Accès à l’électricité et terres arables en Afrique : deux affirmations de Macky Sall examinées 

Le président sénégalais a indiqué que « plus de 600 millions d’Africains vivent encore sans électricité » et que le continent africain détient « 60 % des terres arables dans le monde ». La première déclaration est exagérée, la seconde est trompeuse.

Cet article date de plus de 1 an

« Je rappelle qu’à ce jour, plus de 600 millions d’Africains vivent encore sans électricité (...) Nous avons aussi (...) plus de 60 % des terres arables du monde », a déclaré le chef de l’État du Sénégal, Macky Sall, par ailleurs Président en exercice de l’Union Africaine, lors d’un discours prononcé le 20 septembre 2022, à la 77e Session ordinaire de l’Assemblée générale des Nations Unies

Déclaration

« Je rappelle qu’à ce jour plus de 600 millions d’Africains vivent encore sans électricité ».

Verdict

Exagéré

La présidence du Sénégal a transmis à Africa Check cet article publié dans le blog de la Banque mondiale en 2016. Le texte indique que « plus d’un milliard d’individus dans le monde, dont 600 millions en Afrique, n’ont toujours pas accès à l’électricité ». 

Que disent les données récentes ?

Interrogée par Africa Check, la Banque mondiale explique que ses données les plus récentes sur l’accès à l’électricité se trouvent dans l’Energy Progress Report 2022. Il s’agit d’une base de données mondiale sur l'Énergie, coproduite par cinq agences et institutions internationales : la Banque mondiale, l'Agence internationale de l'Énergie (IEA), l'Agence internationale pour les Énergies renouvelables (IRENA), l’Organisation des Nations unies (ONU) et l'Organisation mondiale de la Santé (OMS).

L’Energy Progress Report 2022 enregistre les progrès réalisés dans le monde en matière d'énergie et d’accès à l’électricité. Il a été  publié en 2022, mais ses données sur l’accès à l’électricité concernent l'année 2020.

Cependant, l'Energy Progress Report 2022 ne fournit pas de données compilées couvrant globalement les 55 pays du continent africain. Ses données ont été réparties sur 7 régions dont la région Afrique subsaharienne et la région Asie de l’Ouest et Afrique du Nord. 

Pour avoir des données globales sur l’Afrique - Afrique subsaharienne et Afrique du Nord - nous avons additionné le nombre de personnes vivant sans accès à l’électricité en Afrique subsaharienne à ceux des pays africains inclus dans la région Asie de l’Ouest et Afrique du Nord. 

La Banque mondiale a confirmé à Africa Check que selon les données fournies par ses experts, qui se sont référés au rapport The Energy Progress Report 2022, « 589 254 300 personnes en Afrique n'avaient pas accès à l'électricité en 2020 ».

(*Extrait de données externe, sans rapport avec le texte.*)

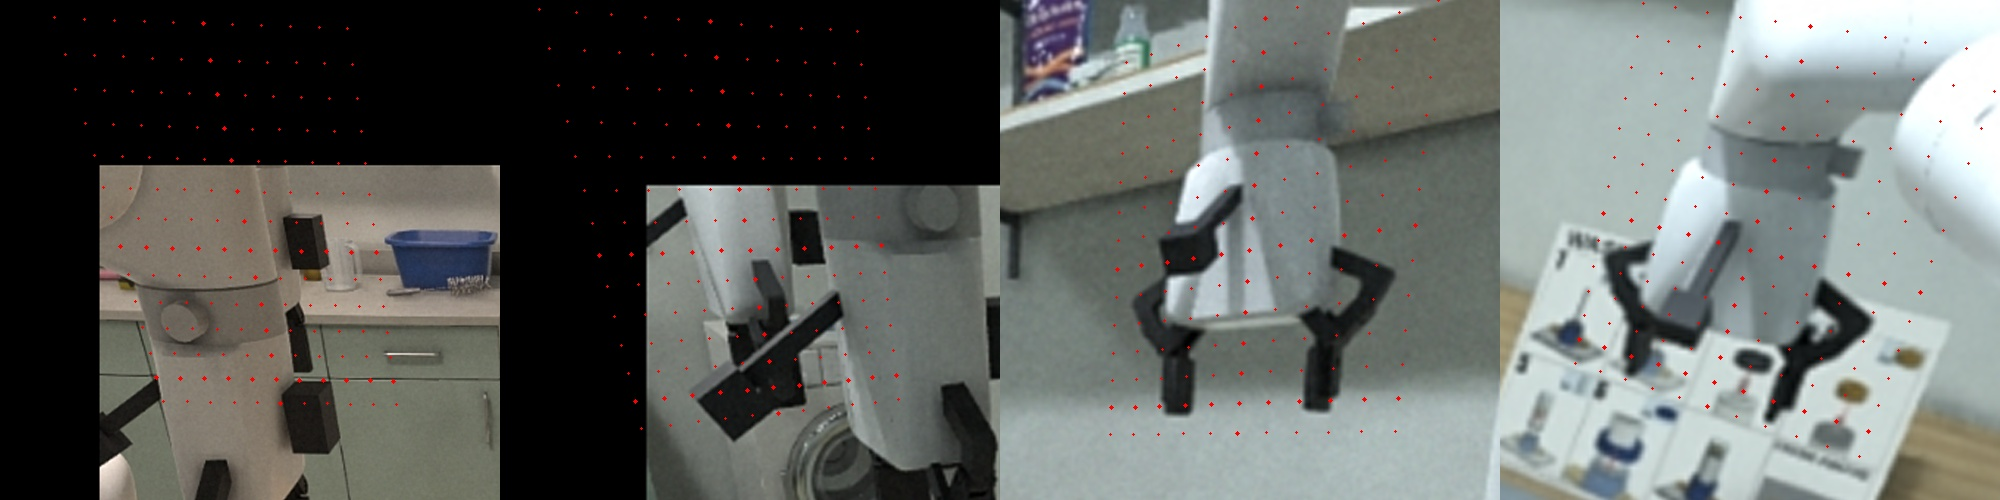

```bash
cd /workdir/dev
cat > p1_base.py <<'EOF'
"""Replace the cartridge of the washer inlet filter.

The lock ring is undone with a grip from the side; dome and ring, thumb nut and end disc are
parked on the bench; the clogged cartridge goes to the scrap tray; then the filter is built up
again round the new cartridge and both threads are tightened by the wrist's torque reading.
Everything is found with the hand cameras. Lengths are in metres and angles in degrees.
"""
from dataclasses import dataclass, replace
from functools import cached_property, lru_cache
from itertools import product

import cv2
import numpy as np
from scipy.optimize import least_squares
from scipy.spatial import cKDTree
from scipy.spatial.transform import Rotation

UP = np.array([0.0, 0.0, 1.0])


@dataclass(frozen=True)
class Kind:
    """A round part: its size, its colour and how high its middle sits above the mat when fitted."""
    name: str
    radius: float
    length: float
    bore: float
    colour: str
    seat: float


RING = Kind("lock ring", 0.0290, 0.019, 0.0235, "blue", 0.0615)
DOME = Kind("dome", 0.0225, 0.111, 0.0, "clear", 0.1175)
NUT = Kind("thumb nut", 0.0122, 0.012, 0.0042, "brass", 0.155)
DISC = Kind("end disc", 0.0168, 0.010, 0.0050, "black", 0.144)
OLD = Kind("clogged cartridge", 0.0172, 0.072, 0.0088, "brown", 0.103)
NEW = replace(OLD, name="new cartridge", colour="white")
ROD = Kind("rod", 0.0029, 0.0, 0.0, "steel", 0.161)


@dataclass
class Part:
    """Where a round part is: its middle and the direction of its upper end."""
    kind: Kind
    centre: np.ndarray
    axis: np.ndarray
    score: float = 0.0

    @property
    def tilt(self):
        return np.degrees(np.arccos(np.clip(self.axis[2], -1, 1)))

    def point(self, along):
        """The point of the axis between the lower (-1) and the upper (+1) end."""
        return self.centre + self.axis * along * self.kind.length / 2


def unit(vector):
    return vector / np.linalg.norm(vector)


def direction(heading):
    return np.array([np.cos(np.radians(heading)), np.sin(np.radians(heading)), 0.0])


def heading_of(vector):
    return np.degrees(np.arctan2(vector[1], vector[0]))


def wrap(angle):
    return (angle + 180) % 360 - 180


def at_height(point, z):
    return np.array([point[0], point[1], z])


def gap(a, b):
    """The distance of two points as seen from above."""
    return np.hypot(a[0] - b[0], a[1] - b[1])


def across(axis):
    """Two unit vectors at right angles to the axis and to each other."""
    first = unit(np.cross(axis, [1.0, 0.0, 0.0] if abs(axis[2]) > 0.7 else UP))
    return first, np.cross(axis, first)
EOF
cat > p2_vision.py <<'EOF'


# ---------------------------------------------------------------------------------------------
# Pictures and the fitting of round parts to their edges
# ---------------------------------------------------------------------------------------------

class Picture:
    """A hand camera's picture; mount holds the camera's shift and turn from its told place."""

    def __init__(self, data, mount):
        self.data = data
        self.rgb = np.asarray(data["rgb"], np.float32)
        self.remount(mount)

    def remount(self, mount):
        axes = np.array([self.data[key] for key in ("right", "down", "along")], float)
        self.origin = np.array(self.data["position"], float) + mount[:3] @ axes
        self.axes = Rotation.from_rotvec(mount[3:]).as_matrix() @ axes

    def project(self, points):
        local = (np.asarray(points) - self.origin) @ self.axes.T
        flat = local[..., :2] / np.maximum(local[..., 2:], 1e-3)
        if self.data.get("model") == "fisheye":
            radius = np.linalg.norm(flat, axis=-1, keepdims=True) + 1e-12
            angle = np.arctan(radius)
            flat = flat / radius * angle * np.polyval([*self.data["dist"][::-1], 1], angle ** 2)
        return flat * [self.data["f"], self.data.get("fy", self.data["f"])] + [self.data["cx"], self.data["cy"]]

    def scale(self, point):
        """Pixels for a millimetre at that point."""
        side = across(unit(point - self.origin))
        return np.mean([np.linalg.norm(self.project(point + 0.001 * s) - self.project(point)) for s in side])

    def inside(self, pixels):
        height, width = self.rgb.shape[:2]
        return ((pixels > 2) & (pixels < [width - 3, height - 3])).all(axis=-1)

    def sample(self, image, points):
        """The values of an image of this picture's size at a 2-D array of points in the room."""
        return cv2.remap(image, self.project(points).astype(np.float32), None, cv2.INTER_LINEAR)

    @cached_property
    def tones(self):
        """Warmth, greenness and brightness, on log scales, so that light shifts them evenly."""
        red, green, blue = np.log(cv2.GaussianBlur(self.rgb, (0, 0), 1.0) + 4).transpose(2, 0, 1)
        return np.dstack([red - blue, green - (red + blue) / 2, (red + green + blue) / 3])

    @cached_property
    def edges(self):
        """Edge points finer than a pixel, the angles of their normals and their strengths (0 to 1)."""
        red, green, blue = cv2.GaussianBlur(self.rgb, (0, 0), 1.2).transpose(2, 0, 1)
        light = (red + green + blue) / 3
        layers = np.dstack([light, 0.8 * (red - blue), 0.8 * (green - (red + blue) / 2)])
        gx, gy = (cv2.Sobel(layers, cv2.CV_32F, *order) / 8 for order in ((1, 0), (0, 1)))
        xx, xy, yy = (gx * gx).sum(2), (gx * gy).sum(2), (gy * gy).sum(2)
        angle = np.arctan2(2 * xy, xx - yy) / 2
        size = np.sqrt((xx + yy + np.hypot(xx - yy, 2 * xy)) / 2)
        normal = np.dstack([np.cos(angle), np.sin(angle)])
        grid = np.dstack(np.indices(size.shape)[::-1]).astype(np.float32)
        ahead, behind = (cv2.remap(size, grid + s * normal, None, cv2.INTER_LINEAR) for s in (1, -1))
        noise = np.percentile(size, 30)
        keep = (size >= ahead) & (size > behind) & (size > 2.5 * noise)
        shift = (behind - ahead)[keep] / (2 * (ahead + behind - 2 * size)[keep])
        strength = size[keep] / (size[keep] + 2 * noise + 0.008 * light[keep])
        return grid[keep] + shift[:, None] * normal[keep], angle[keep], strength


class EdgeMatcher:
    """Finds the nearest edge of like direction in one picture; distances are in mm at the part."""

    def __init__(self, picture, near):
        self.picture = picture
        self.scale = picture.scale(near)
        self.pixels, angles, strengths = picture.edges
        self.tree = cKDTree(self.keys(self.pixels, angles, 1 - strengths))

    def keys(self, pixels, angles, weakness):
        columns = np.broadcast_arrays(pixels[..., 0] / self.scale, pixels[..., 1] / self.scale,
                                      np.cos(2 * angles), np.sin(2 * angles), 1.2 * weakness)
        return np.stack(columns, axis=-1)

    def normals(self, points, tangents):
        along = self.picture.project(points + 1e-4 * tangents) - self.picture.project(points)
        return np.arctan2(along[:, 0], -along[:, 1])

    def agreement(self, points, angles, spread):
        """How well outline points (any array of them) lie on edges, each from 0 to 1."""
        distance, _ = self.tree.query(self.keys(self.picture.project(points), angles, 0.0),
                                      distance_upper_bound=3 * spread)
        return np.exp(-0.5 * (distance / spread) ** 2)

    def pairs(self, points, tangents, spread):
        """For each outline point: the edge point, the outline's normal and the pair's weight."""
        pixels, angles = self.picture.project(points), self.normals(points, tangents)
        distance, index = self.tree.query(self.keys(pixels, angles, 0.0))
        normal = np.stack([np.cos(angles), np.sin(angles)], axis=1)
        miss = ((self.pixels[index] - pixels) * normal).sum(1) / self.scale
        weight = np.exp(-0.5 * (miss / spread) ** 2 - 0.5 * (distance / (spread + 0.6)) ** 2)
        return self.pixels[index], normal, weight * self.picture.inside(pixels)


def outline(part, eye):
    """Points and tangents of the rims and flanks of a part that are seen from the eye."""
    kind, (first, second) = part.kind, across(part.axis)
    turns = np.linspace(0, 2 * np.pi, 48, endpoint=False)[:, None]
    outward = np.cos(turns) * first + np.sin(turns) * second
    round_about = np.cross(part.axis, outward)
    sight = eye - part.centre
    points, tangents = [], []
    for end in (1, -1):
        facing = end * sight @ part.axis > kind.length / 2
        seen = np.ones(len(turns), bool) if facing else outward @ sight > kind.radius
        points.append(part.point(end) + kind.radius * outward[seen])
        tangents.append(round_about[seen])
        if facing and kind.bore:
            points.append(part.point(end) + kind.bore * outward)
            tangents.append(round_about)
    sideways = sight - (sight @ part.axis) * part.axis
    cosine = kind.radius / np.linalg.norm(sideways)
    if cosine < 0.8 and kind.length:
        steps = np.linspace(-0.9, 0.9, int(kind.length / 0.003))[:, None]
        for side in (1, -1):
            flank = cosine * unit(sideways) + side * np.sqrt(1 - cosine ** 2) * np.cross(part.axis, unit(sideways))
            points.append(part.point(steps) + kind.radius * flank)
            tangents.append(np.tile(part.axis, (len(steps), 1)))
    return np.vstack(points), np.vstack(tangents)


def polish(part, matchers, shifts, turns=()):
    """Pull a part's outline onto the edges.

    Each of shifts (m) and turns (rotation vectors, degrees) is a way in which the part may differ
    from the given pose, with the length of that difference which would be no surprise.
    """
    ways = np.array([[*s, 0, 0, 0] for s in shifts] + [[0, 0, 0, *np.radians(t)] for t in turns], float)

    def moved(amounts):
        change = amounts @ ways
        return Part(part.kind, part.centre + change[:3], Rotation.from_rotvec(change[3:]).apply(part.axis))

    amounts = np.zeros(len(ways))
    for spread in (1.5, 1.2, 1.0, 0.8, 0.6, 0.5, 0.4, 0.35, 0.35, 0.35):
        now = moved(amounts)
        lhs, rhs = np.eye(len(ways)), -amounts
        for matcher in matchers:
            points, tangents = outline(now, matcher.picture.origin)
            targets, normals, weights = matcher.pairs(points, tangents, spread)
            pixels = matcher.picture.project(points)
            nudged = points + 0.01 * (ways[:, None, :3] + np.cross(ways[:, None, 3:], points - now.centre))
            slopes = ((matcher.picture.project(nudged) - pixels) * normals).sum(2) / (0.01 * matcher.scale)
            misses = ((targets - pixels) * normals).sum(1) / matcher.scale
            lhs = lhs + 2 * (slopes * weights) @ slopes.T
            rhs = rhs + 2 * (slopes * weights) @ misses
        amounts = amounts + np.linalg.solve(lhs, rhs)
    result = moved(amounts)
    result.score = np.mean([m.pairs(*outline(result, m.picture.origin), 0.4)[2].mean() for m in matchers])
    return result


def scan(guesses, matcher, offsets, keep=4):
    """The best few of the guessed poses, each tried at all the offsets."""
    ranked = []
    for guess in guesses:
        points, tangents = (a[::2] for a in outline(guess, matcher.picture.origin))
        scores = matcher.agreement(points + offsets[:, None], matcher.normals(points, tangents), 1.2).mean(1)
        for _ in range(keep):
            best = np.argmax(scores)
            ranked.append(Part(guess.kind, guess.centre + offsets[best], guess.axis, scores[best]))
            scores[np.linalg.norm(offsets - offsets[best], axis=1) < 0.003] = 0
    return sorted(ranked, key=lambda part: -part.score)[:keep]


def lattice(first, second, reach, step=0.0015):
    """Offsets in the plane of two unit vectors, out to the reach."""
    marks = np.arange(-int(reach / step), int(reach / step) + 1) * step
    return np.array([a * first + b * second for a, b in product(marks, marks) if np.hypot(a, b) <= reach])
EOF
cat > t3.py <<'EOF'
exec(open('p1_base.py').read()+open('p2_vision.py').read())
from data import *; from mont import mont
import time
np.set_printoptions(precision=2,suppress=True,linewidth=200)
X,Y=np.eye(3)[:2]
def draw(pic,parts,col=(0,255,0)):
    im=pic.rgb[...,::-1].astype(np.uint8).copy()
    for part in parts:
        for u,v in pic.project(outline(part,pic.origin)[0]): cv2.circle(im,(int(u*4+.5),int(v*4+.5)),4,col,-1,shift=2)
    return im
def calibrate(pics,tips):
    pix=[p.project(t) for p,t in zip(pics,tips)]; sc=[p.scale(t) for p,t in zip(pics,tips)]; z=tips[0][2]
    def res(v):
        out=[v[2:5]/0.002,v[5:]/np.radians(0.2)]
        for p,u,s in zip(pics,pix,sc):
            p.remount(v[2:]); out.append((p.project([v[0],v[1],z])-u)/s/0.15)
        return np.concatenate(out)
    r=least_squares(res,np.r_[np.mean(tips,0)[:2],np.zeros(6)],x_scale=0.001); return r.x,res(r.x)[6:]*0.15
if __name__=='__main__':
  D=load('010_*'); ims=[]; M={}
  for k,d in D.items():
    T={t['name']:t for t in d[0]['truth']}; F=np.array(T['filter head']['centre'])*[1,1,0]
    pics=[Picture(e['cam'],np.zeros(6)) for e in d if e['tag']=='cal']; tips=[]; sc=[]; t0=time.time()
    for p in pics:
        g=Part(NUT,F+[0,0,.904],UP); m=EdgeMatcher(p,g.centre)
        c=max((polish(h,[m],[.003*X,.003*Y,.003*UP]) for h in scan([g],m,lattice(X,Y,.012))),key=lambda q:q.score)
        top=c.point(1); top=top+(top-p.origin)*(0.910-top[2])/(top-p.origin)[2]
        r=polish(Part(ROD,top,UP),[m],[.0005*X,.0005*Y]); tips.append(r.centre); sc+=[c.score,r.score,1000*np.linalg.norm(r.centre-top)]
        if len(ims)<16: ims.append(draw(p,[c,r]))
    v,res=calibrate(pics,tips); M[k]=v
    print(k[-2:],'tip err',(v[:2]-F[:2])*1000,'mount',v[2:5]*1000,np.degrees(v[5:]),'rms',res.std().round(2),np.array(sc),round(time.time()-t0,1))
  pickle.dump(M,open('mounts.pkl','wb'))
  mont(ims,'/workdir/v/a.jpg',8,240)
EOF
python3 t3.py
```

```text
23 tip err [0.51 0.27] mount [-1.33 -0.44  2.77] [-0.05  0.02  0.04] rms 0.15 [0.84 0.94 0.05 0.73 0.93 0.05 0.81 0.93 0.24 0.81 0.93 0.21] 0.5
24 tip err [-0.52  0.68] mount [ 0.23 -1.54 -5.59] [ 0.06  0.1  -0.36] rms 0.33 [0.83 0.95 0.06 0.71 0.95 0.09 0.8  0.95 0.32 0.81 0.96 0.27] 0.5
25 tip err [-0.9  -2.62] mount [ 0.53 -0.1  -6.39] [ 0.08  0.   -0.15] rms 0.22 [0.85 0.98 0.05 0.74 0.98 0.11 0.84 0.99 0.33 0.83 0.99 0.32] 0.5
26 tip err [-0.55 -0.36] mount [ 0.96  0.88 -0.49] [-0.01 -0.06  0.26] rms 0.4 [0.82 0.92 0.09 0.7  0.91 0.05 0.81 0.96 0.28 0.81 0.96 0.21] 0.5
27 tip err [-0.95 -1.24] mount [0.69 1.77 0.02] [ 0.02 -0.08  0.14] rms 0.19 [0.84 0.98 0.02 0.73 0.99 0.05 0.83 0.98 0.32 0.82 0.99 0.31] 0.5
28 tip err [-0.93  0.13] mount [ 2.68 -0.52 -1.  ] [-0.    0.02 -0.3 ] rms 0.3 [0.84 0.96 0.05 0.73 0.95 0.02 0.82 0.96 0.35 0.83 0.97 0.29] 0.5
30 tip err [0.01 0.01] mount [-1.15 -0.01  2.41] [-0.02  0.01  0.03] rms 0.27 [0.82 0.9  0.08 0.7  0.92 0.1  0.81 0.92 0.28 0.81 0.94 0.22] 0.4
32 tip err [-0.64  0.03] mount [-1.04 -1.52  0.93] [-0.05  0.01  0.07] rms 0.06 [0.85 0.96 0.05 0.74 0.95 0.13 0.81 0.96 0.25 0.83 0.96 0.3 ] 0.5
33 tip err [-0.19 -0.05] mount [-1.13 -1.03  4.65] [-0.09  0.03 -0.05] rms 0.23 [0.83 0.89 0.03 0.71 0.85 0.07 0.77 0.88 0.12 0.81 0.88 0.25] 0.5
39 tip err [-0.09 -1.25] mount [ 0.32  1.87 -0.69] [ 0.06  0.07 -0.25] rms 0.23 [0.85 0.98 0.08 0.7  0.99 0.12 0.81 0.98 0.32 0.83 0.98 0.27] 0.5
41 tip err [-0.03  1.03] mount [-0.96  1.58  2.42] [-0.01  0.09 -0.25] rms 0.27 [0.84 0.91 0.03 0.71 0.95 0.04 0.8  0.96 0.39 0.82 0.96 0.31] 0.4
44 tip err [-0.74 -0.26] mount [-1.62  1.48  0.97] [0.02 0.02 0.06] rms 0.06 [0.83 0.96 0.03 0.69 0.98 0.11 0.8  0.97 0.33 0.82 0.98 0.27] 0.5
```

L’AIE nous a également renvoyés vers la base mondiale de données Energy Progress Report 2022, laquelle « contient les données les plus récentes sur l’accès à l'électricité ».

Saidou Abdoul Soumaré, ingénieur en génie électrique spécialisé en réseaux électriques, estime que ces chiffres communiqués par la Banque mondiale sur le nombre d’Africains vivant sans électricité « doivent globalement être proches de la réalité ». 

Soumaré est l’auteur d’un Projet d’électrification de l’île à Morphil dans le nord du Sénégal présenté dans le cadre de la validation de son rang d’ingénieur en 1992 à l’Ecole polytechnique de Thiès. Il explique que « ces Africains sans électricité vivent essentiellement dans le monde rural et dans des zones très éloignées du réseau ».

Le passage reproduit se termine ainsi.